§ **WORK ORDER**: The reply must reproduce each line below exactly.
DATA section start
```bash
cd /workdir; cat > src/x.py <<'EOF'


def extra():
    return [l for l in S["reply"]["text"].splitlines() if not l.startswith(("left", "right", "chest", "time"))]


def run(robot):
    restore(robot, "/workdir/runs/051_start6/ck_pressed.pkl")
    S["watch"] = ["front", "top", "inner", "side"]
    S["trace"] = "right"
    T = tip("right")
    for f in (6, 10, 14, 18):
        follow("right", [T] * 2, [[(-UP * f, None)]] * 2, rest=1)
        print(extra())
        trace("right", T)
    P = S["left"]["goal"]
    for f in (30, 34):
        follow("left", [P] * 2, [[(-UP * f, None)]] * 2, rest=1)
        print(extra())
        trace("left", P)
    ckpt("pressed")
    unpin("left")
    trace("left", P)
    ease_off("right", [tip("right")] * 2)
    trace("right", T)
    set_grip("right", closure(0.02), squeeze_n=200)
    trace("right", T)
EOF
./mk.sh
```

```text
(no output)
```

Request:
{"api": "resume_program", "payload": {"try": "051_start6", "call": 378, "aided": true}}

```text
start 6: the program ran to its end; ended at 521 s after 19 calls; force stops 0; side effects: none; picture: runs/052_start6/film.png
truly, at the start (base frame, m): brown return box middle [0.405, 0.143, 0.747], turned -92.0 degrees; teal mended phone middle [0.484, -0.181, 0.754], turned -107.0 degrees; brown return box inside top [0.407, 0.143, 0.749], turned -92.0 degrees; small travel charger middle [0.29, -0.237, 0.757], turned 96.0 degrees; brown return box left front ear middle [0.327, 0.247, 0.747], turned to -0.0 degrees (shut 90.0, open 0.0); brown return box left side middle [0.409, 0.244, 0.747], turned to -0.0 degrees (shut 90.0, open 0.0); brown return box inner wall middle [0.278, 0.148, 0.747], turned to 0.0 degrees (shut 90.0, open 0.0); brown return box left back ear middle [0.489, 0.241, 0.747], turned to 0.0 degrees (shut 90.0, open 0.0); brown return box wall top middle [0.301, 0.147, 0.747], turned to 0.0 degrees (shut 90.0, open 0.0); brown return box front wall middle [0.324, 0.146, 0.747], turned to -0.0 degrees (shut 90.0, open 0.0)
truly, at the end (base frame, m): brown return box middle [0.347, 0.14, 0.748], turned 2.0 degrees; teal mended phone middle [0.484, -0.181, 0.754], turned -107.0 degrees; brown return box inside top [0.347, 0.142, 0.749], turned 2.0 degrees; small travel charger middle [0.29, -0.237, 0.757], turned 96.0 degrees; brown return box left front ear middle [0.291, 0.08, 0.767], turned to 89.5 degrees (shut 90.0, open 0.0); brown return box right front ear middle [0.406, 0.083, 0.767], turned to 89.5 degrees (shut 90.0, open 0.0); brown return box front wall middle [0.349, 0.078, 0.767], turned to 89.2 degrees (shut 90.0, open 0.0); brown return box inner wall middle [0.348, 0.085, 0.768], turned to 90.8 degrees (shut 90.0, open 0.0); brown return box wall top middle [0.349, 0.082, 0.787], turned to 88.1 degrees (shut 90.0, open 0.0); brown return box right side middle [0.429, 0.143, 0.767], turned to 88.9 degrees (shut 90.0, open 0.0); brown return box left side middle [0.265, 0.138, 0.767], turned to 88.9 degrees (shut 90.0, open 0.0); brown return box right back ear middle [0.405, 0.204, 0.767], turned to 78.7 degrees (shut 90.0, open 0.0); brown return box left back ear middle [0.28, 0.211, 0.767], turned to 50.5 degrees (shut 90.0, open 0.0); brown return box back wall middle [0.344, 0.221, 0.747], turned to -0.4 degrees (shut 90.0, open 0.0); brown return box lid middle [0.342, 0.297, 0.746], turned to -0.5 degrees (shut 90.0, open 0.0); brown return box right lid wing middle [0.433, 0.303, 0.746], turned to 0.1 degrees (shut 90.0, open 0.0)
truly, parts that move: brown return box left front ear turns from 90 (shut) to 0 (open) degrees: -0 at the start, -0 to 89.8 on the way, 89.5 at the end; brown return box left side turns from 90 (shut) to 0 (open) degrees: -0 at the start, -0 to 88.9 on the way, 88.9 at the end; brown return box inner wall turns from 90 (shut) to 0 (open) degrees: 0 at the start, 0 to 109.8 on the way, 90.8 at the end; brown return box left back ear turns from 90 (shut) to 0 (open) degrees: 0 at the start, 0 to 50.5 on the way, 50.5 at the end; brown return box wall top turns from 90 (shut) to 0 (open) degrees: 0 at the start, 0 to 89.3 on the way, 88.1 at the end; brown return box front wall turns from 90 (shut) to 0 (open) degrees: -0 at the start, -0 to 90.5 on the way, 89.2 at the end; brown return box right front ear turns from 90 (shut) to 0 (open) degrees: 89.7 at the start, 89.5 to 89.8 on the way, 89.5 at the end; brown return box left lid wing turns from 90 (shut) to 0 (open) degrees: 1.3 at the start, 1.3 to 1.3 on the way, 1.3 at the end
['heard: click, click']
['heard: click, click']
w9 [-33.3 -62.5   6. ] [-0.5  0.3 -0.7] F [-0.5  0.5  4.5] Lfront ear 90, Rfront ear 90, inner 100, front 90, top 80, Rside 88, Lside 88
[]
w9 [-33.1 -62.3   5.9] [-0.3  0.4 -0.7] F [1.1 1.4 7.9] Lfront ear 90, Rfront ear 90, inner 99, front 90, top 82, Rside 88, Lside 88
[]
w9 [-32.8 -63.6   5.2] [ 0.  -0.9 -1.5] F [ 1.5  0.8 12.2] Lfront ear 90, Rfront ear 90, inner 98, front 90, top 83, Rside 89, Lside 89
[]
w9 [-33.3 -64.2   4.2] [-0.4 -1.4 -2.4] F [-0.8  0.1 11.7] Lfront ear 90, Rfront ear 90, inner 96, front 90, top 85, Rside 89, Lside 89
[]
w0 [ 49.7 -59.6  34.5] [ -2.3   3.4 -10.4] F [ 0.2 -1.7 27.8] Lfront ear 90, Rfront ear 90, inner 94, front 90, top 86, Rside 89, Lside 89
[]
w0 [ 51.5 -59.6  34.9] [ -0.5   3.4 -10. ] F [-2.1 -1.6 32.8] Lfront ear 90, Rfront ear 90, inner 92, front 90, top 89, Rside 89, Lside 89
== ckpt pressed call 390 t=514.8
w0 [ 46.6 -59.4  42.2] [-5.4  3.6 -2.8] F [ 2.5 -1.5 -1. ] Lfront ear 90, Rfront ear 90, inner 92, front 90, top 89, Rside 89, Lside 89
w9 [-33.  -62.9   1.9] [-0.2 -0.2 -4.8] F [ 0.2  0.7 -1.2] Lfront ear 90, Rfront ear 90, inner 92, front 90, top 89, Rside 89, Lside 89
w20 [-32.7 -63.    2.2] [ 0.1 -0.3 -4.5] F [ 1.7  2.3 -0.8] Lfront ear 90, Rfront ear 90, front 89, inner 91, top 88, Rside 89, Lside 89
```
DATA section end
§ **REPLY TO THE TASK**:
```bash
cd /workdir; cat > src/x.py <<'EOF'


def extra():
    return [l for l in S["reply"]["text"].splitlines() if not l.startswith(("left", "right", "chest", "time"))]


def run(robot):
    restore(robot, "/workdir/runs/051_start6/ck_pressed.pkl")
    S["watch"] = ["front", "top", "inner", "side"]
    S["trace"] = "right"
    T = tip("right")
    for f in (6, 10, 14, 18):
        follow("right", [T] * 2, [[(-UP * f, None)]] * 2, rest=1)
        print(extra())
        trace("right", T)
    P = S["left"]["goal"]
    for f in (30, 34):
        follow("left", [P] * 2, [[(-UP * f, None)]] * 2, rest=1)
        print(extra())
        trace("left", P)
    ckpt("pressed")
    unpin("left")
    trace("left", P)
    ease_off("right", [tip("right")] * 2)
    trace("right", T)
    set_grip("right", closure(0.02), squeeze_n=200)
    trace("right", T)
EOF
./mk.sh
```

```text
(no output)
```

Request:
{"api": "resume_program", "payload": {"try": "051_start6", "call": 378, "aided": true}}

```text
start 6: the program ran to its end; ended at 521 s after 19 calls; force stops 0; side effects: none; picture: runs/052_start6/film.png
truly, at the start (base frame, m): brown return box middle [0.405, 0.143, 0.747], turned -92.0 degrees; teal mended phone middle [0.484, -0.181, 0.754], turned -107.0 degrees; brown return box inside top [0.407, 0.143, 0.749], turned -92.0 degrees; small travel charger middle [0.29, -0.237, 0.757], turned 96.0 degrees; brown return box left front ear middle [0.327, 0.247, 0.747], turned to -0.0 degrees (shut 90.0, open 0.0); brown return box left side middle [0.409, 0.244, 0.747], turned to -0.0 degrees (shut 90.0, open 0.0); brown return box inner wall middle [0.278, 0.148, 0.747], turned to 0.0 degrees (shut 90.0, open 0.0); brown return box left back ear middle [0.489, 0.241, 0.747], turned to 0.0 degrees (shut 90.0, open 0.0); brown return box wall top middle [0.301, 0.147, 0.747], turned to 0.0 degrees (shut 90.0, open 0.0); brown return box front wall middle [0.324, 0.146, 0.747], turned to -0.0 degrees (shut 90.0, open 0.0)
truly, at the end (base frame, m): brown return box middle [0.347, 0.14, 0.748], turned 2.0 degrees; teal mended phone middle [0.484, -0.181, 0.754], turned -107.0 degrees; brown return box inside top [0.347, 0.142, 0.749], turned 2.0 degrees; small travel charger middle [0.29, -0.237, 0.757], turned 96.0 degrees; brown return box left front ear middle [0.291, 0.08, 0.767], turned to 89.5 degrees (shut 90.0, open 0.0); brown return box right front ear middle [0.406, 0.083, 0.767], turned to 89.5 degrees (shut 90.0, open 0.0); brown return box front wall middle [0.349, 0.078, 0.767], turned to 89.2 degrees (shut 90.0, open 0.0); brown return box inner wall middle [0.348, 0.085, 0.768], turned to 90.8 degrees (shut 90.0, open 0.0); brown return box wall top middle [0.349, 0.082, 0.787], turned to 88.1 degrees (shut 90.0, open 0.0); brown return box right side middle [0.429, 0.143, 0.767], turned to 88.9 degrees (shut 90.0, open 0.0); brown return box left side middle [0.265, 0.138, 0.767], turned to 88.9 degrees (shut 90.0, open 0.0); brown return box right back ear middle [0.405, 0.204, 0.767], turned to 78.7 degrees (shut 90.0, open 0.0); brown return box left back ear middle [0.28, 0.211, 0.767], turned to 50.5 degrees (shut 90.0, open 0.0); brown return box back wall middle [0.344, 0.221, 0.747], turned to -0.4 degrees (shut 90.0, open 0.0); brown return box lid middle [0.342, 0.297, 0.746], turned to -0.5 degrees (shut 90.0, open 0.0); brown return box right lid wing middle [0.433, 0.303, 0.746], turned to 0.1 degrees (shut 90.0, open 0.0)
truly, parts that move: brown return box left front ear turns from 90 (shut) to 0 (open) degrees: -0 at the start, -0 to 89.8 on the way, 89.5 at the end; brown return box left side turns from 90 (shut) to 0 (open) degrees: -0 at the start, -0 to 88.9 on the way, 88.9 at the end; brown return box inner wall turns from 90 (shut) to 0 (open) degrees: 0 at the start, 0 to 109.8 on the way, 90.8 at the end; brown return box left back ear turns from 90 (shut) to 0 (open) degrees: 0 at the start, 0 to 50.5 on the way, 50.5 at the end; brown return box wall top turns from 90 (shut) to 0 (open) degrees: 0 at the start, 0 to 89.3 on the way, 88.1 at the end; brown return box front wall turns from 90 (shut) to 0 (open) degrees: -0 at the start, -0 to 90.5 on the way, 89.2 at the end; brown return box right front ear turns from 90 (shut) to 0 (open) degrees: 89.7 at the start, 89.5 to 89.8 on the way, 89.5 at the end; brown return box left lid wing turns from 90 (shut) to 0 (open) degrees: 1.3 at the start, 1.3 to 1.3 on the way, 1.3 at the end
['heard: click, click']
['heard: click, click']
w9 [-33.3 -62.5   6. ] [-0.5  0.3 -0.7] F [-0.5  0.5  4.5] Lfront ear 90, Rfront ear 90, inner 100, front 90, top 80, Rside 88, Lside 88
[]
w9 [-33.1 -62.3   5.9] [-0.3  0.4 -0.7] F [1.1 1.4 7.9] Lfront ear 90, Rfront ear 90, inner 99, front 90, top 82, Rside 88, Lside 88
[]
w9 [-32.8 -63.6   5.2] [ 0.  -0.9 -1.5] F [ 1.5  0.8 12.2] Lfront ear 90, Rfront ear 90, inner 98, front 90, top 83, Rside 89, Lside 89
[]
w9 [-33.3 -64.2   4.2] [-0.4 -1.4 -2.4] F [-0.8  0.1 11.7] Lfront ear 90, Rfront ear 90, inner 96, front 90, top 85, Rside 89, Lside 89
[]
w0 [ 49.7 -59.6  34.5] [ -2.3   3.4 -10.4] F [ 0.2 -1.7 27.8] Lfront ear 90, Rfront ear 90, inner 94, front 90, top 86, Rside 89, Lside 89
[]
w0 [ 51.5 -59.6  34.9] [ -0.5   3.4 -10. ] F [-2.1 -1.6 32.8] Lfront ear 90, Rfront ear 90, inner 92, front 90, top 89, Rside 89, Lside 89
== ckpt pressed call 390 t=514.8
w0 [ 46.6 -59.4  42.2] [-5.4  3.6 -2.8] F [ 2.5 -1.5 -1. ] Lfront ear 90, Rfront ear 90, inner 92, front 90, top 89, Rside 89, Lside 89
w9 [-33.  -62.9   1.9] [-0.2 -0.2 -4.8] F [ 0.2  0.7 -1.2] Lfront ear 90, Rfront ear 90, inner 92, front 90, top 89, Rside 89, Lside 89
w20 [-32.7 -63.    2.2] [ 0.1 -0.3 -4.5] F [ 1.7  2.3 -0.8] Lfront ear 90, Rfront ear 90, front 89, inner 91, top 88, Rside 89, Lside 89
```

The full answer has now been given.